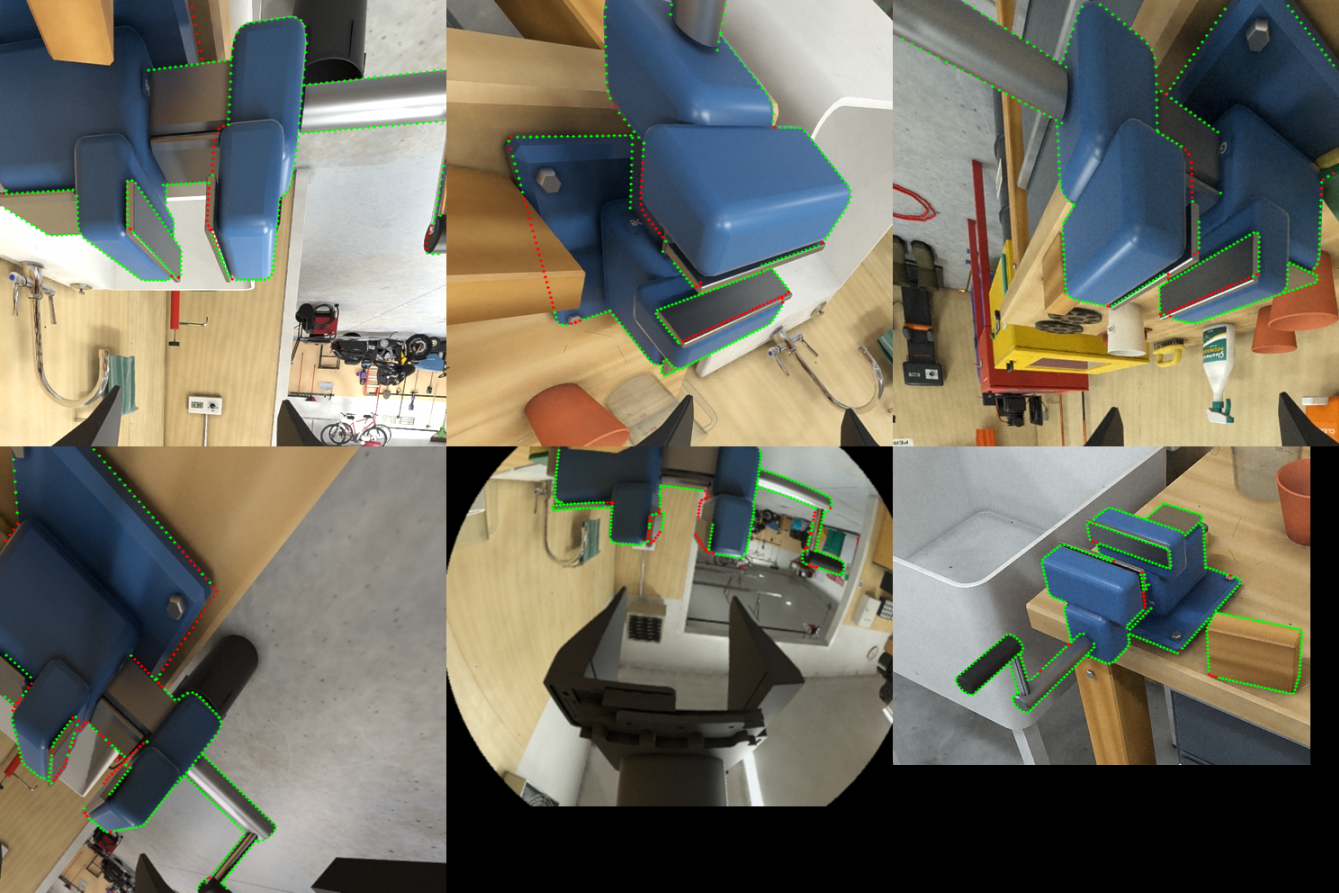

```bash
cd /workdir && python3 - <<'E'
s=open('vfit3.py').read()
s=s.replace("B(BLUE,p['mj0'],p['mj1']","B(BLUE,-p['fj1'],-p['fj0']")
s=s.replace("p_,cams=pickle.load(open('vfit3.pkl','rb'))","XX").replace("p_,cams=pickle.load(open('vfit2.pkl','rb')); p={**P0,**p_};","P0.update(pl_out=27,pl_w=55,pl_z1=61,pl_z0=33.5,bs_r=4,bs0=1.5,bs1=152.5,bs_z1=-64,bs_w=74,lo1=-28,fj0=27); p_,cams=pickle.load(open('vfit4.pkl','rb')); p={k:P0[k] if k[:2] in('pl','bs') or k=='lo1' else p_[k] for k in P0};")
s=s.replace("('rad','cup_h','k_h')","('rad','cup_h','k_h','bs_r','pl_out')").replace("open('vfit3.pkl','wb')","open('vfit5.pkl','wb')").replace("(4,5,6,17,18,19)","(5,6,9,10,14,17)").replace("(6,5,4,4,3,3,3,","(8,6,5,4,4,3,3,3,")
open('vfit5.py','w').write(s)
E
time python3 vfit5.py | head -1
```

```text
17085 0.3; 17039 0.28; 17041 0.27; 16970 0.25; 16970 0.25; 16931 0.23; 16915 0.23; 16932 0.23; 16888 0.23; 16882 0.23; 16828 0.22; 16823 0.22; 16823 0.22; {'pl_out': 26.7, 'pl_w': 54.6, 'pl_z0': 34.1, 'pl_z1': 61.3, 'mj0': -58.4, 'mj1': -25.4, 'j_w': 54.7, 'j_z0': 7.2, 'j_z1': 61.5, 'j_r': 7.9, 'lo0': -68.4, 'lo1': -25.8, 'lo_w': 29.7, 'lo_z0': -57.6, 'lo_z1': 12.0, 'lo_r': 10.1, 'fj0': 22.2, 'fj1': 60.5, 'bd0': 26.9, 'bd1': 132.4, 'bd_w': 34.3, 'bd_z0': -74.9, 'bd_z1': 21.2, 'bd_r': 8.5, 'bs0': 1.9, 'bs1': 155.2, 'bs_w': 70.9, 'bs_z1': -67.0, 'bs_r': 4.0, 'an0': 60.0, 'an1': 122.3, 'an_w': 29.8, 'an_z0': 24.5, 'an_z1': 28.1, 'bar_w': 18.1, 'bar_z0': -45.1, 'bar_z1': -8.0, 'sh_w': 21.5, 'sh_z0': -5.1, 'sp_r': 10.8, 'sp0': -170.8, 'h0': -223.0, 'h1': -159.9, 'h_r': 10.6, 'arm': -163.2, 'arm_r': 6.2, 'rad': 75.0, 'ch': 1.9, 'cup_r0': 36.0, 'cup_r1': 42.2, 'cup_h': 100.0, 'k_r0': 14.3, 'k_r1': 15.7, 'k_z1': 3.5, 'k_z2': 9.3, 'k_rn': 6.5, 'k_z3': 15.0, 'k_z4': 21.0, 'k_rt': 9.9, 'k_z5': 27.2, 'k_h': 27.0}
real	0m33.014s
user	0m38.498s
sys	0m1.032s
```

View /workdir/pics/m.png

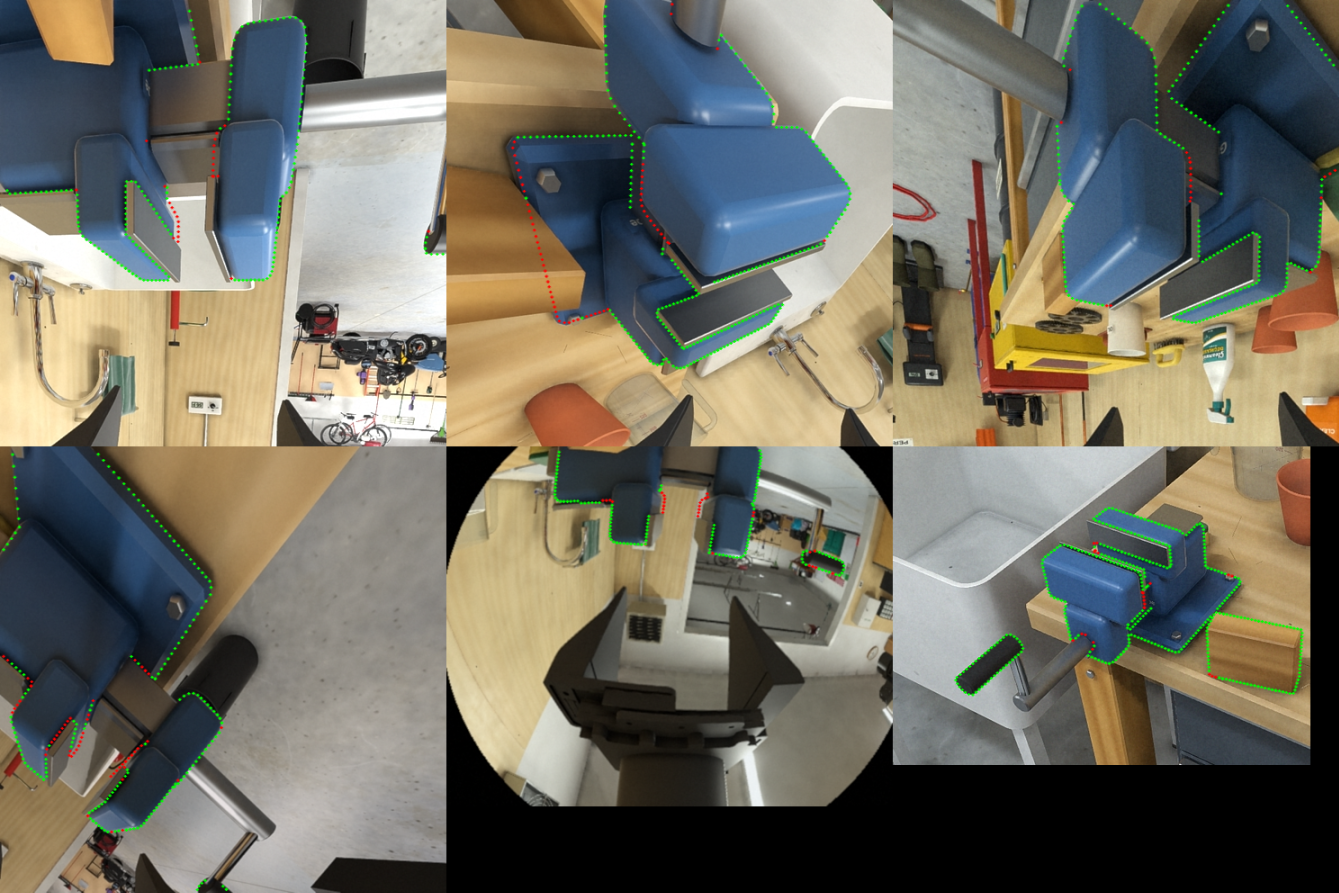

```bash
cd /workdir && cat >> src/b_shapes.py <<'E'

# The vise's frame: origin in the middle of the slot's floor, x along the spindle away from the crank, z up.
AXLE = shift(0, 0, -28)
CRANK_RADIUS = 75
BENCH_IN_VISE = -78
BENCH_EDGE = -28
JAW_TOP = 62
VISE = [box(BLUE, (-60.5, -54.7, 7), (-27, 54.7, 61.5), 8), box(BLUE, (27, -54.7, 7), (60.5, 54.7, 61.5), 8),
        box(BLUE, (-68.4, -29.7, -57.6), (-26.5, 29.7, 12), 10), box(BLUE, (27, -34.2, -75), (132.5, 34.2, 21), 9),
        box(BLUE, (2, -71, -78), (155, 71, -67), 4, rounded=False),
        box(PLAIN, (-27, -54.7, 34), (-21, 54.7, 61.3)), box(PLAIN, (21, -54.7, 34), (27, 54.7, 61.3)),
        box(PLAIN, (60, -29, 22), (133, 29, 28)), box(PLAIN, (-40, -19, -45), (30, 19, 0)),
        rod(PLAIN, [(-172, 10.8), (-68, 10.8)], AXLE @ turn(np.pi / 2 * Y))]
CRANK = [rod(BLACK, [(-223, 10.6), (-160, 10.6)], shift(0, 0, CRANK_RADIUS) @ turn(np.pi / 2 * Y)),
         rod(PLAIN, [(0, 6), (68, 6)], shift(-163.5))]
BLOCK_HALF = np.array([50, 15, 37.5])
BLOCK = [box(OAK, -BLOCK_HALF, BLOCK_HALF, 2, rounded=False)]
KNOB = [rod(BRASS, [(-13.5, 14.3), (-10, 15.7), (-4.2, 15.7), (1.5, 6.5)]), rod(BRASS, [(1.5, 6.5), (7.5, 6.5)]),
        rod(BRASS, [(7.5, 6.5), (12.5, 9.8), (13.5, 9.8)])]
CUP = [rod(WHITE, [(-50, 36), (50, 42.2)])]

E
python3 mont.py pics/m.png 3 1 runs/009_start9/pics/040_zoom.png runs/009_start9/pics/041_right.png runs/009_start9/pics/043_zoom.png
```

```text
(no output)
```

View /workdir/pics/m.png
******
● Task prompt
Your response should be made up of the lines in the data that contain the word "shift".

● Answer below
AXLE = shift(0, 0, -28)
CRANK = [rod(BLACK, [(-223, 10.6), (-160, 10.6)], shift(0, 0, CRANK_RADIUS) @ turn(np.pi / 2 * Y)),
         rod(PLAIN, [(0, 6), (68, 6)], shift(-163.5))]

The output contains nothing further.